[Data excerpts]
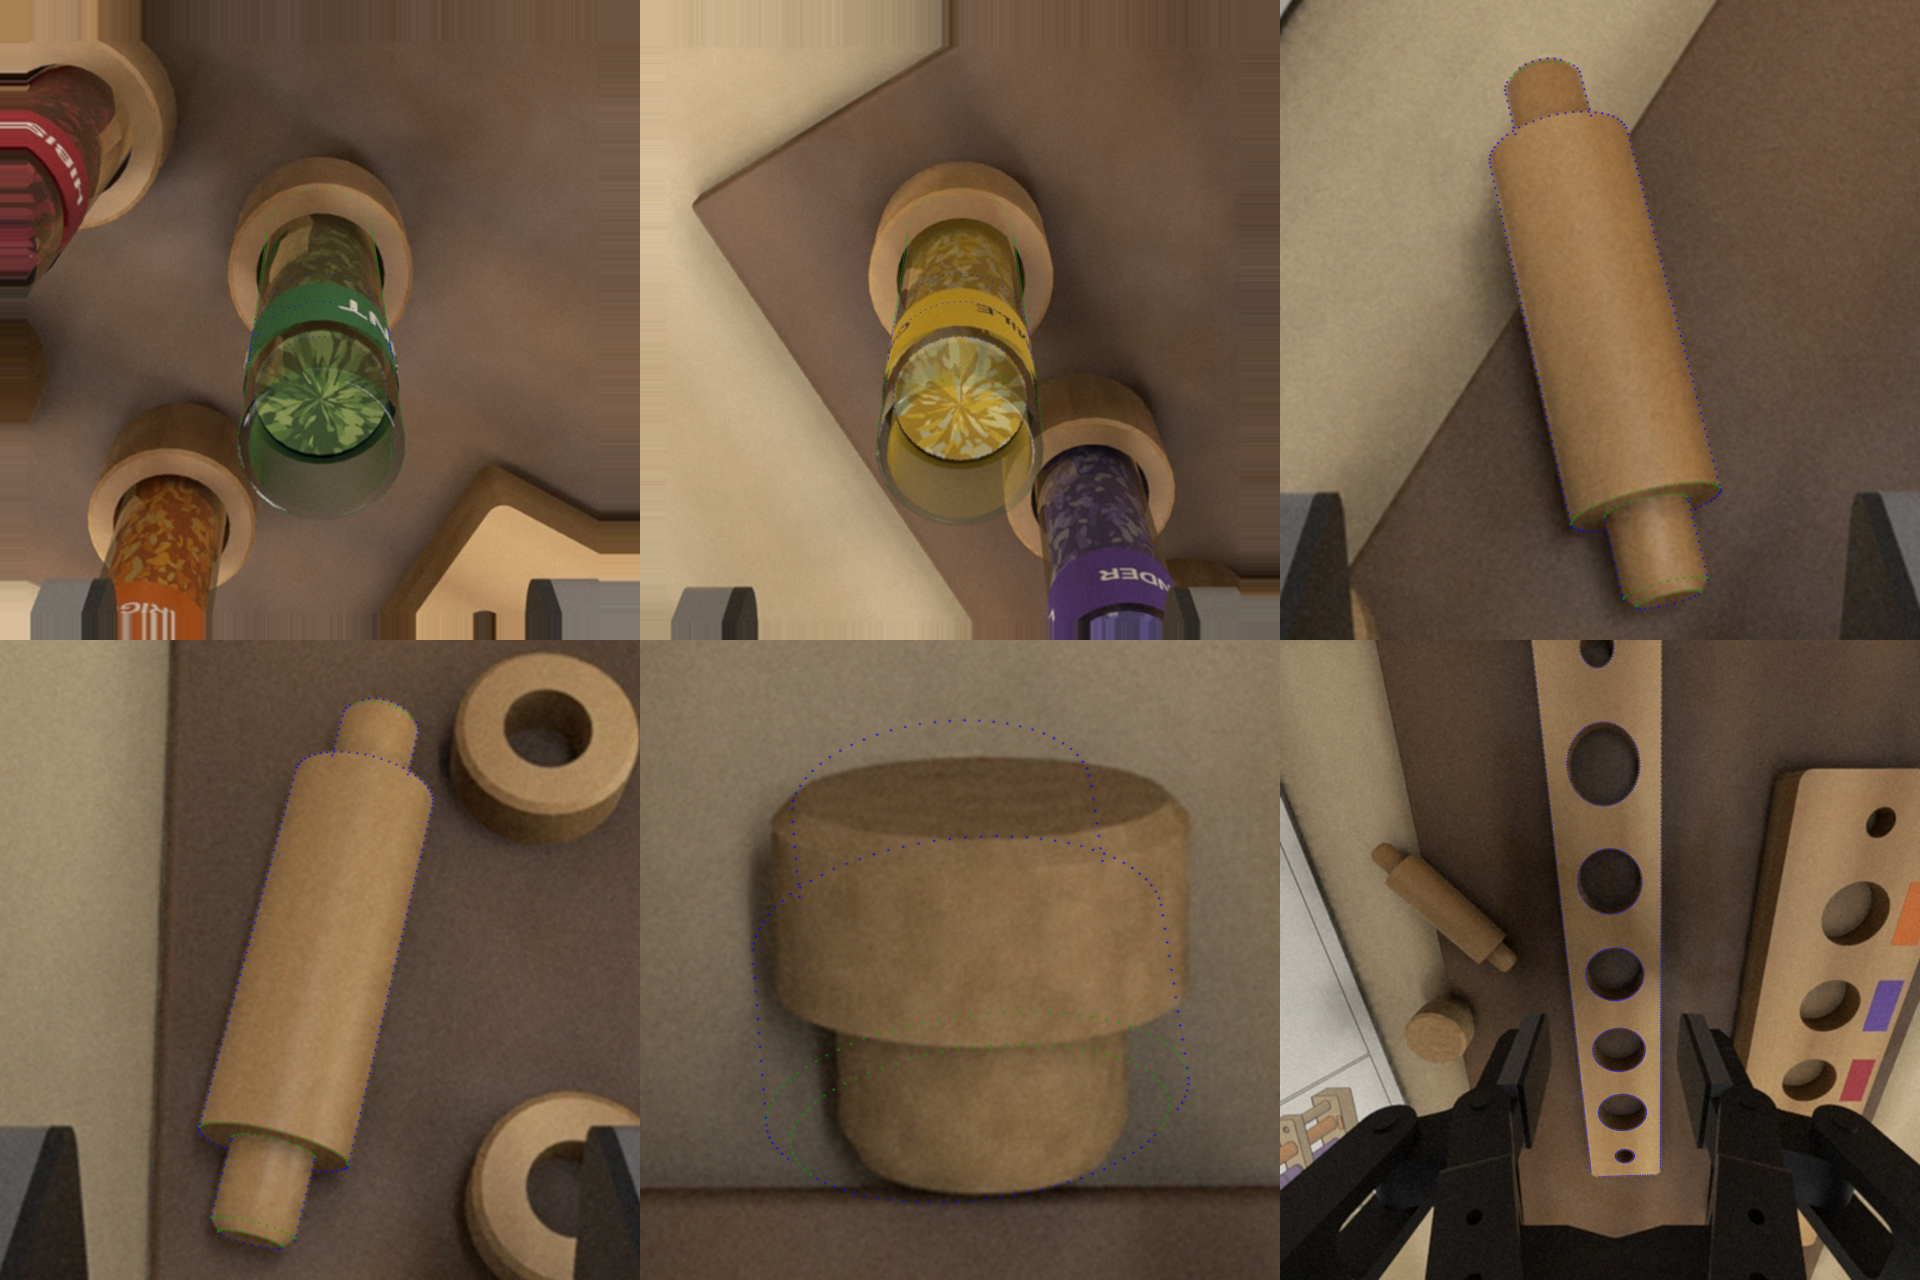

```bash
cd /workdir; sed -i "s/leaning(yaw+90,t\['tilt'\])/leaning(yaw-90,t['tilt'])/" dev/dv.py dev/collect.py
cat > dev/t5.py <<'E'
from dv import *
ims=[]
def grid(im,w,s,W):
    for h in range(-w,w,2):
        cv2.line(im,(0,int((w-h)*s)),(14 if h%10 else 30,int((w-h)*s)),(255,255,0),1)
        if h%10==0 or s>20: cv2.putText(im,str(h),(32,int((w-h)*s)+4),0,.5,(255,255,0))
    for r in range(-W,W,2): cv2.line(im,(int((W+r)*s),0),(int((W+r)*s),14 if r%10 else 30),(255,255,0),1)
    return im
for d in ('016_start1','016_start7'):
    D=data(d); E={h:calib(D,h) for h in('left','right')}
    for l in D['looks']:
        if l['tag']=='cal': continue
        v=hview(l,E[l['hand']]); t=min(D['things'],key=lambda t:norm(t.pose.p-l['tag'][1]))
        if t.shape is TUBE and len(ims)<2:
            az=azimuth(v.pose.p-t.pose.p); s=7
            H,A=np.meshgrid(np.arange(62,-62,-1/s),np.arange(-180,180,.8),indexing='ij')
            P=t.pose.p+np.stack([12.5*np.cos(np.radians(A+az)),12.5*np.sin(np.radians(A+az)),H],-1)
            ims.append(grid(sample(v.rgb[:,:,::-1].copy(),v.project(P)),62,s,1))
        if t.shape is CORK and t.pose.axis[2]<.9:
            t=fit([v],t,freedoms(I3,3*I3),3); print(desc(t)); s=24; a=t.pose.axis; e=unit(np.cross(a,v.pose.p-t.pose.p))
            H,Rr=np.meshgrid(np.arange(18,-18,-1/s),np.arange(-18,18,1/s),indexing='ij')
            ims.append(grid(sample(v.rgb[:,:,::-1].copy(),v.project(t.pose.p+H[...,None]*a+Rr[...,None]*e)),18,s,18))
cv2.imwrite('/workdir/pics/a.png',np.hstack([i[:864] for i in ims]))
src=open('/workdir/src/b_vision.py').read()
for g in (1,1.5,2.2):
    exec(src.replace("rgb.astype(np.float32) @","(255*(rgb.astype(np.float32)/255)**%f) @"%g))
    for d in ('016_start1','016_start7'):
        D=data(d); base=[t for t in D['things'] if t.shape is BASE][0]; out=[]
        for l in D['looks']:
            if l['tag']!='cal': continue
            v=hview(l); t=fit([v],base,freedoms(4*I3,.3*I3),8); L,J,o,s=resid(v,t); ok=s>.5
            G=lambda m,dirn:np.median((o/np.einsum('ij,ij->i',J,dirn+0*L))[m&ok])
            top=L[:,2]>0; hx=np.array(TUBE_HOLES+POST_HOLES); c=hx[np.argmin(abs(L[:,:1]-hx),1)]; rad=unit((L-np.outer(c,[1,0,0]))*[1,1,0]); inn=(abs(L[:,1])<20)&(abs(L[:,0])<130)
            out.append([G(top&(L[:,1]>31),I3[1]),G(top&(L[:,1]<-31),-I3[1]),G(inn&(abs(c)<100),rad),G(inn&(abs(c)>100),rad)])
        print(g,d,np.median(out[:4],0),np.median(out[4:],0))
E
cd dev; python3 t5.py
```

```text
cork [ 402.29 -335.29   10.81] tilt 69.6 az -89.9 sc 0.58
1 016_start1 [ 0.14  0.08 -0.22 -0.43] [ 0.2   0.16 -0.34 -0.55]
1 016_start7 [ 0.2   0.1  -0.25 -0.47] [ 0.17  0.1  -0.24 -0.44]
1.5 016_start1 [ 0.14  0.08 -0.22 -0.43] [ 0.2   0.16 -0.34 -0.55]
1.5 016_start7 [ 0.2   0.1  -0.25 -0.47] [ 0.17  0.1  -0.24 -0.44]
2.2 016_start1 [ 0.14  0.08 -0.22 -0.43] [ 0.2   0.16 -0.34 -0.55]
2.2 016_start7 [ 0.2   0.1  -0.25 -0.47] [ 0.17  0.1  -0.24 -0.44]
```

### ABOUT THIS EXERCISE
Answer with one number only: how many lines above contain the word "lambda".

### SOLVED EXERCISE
2